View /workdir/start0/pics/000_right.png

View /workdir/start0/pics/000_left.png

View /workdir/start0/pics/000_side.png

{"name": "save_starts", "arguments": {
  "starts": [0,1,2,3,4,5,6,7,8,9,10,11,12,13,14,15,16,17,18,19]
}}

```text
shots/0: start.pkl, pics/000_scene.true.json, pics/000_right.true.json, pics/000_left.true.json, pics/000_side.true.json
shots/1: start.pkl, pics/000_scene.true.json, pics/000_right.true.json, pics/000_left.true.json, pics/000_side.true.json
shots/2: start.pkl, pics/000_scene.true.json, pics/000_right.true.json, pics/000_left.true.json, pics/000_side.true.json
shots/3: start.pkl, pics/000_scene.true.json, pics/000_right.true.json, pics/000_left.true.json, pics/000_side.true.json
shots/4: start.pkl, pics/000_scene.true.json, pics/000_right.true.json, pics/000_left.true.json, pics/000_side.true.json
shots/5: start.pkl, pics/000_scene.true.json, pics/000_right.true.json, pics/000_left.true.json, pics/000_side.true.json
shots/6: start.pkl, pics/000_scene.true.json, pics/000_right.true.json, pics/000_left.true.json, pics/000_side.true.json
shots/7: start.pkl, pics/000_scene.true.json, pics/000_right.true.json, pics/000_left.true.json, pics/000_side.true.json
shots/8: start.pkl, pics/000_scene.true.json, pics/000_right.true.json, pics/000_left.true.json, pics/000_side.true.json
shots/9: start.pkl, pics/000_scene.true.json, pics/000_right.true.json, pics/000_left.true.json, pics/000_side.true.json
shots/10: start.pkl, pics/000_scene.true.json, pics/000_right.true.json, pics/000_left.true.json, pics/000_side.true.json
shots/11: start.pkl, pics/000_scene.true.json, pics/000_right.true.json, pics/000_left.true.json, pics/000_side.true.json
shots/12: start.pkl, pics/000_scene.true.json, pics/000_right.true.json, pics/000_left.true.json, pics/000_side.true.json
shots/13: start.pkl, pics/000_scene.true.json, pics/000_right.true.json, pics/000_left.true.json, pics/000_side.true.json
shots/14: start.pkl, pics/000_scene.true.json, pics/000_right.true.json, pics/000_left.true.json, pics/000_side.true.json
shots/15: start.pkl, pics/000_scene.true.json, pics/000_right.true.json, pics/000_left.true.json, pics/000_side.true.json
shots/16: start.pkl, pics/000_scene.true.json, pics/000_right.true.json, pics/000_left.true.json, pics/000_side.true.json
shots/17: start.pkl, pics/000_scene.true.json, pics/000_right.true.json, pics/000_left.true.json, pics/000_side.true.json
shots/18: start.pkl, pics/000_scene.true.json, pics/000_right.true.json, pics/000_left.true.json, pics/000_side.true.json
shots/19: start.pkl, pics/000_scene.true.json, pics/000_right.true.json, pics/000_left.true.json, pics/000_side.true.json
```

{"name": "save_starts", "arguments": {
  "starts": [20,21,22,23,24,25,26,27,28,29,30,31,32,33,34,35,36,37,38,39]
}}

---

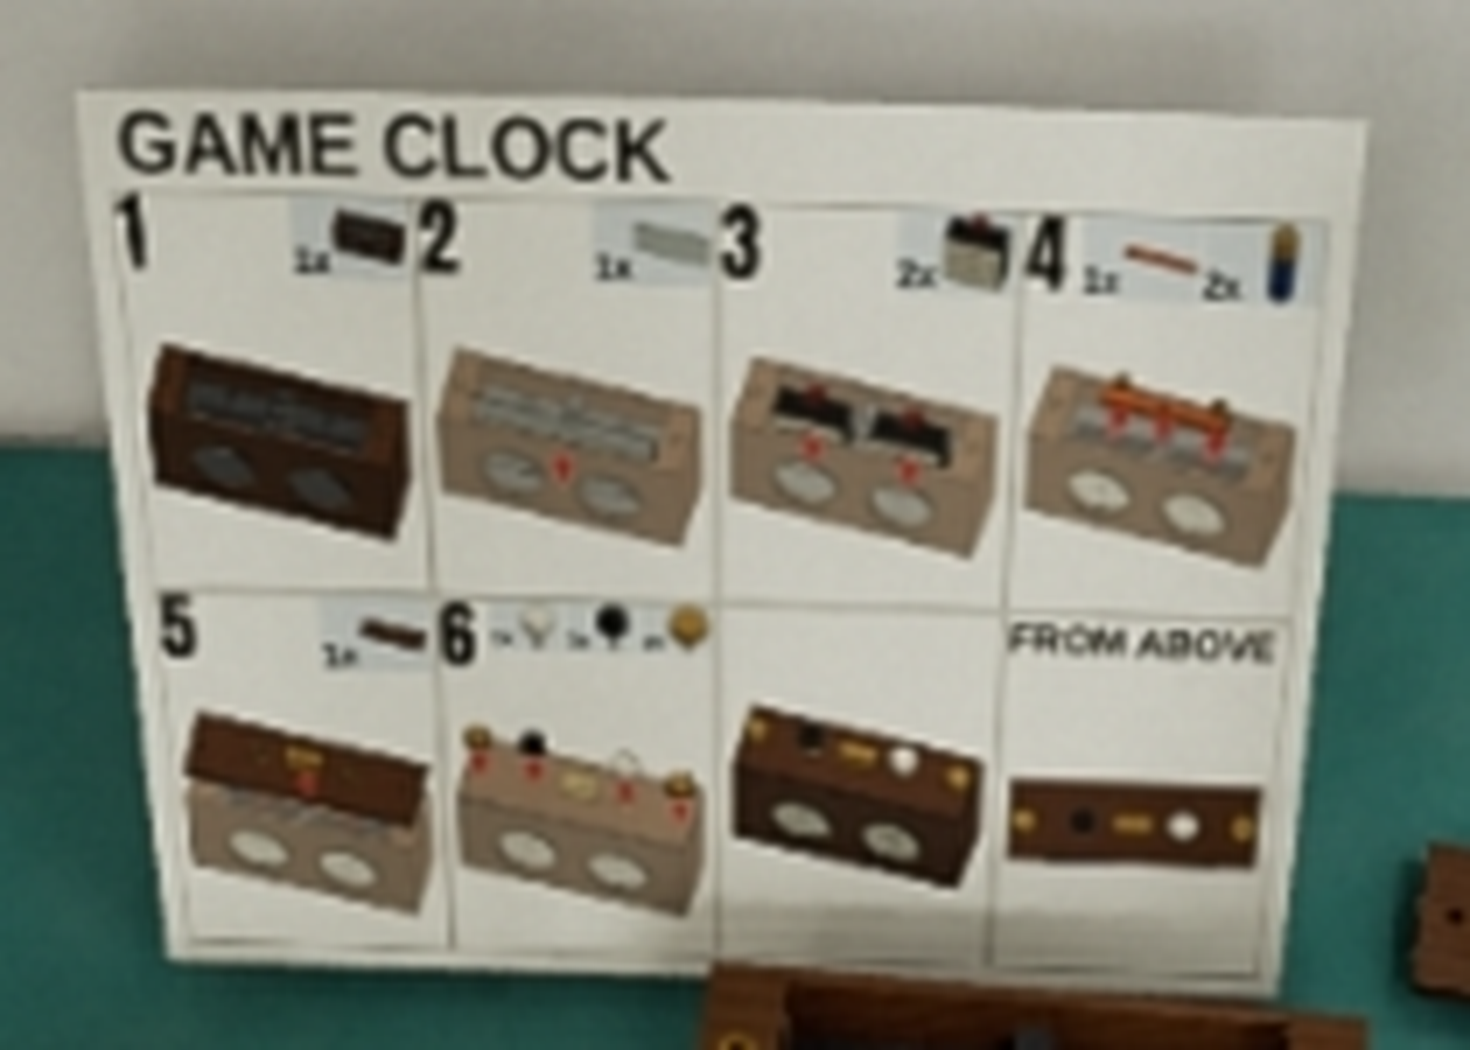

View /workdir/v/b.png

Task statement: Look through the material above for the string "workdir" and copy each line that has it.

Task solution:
View /workdir/start0/pics/000_right.png
View /workdir/start0/pics/000_left.png
View /workdir/start0/pics/000_side.png
View /workdir/v/b.png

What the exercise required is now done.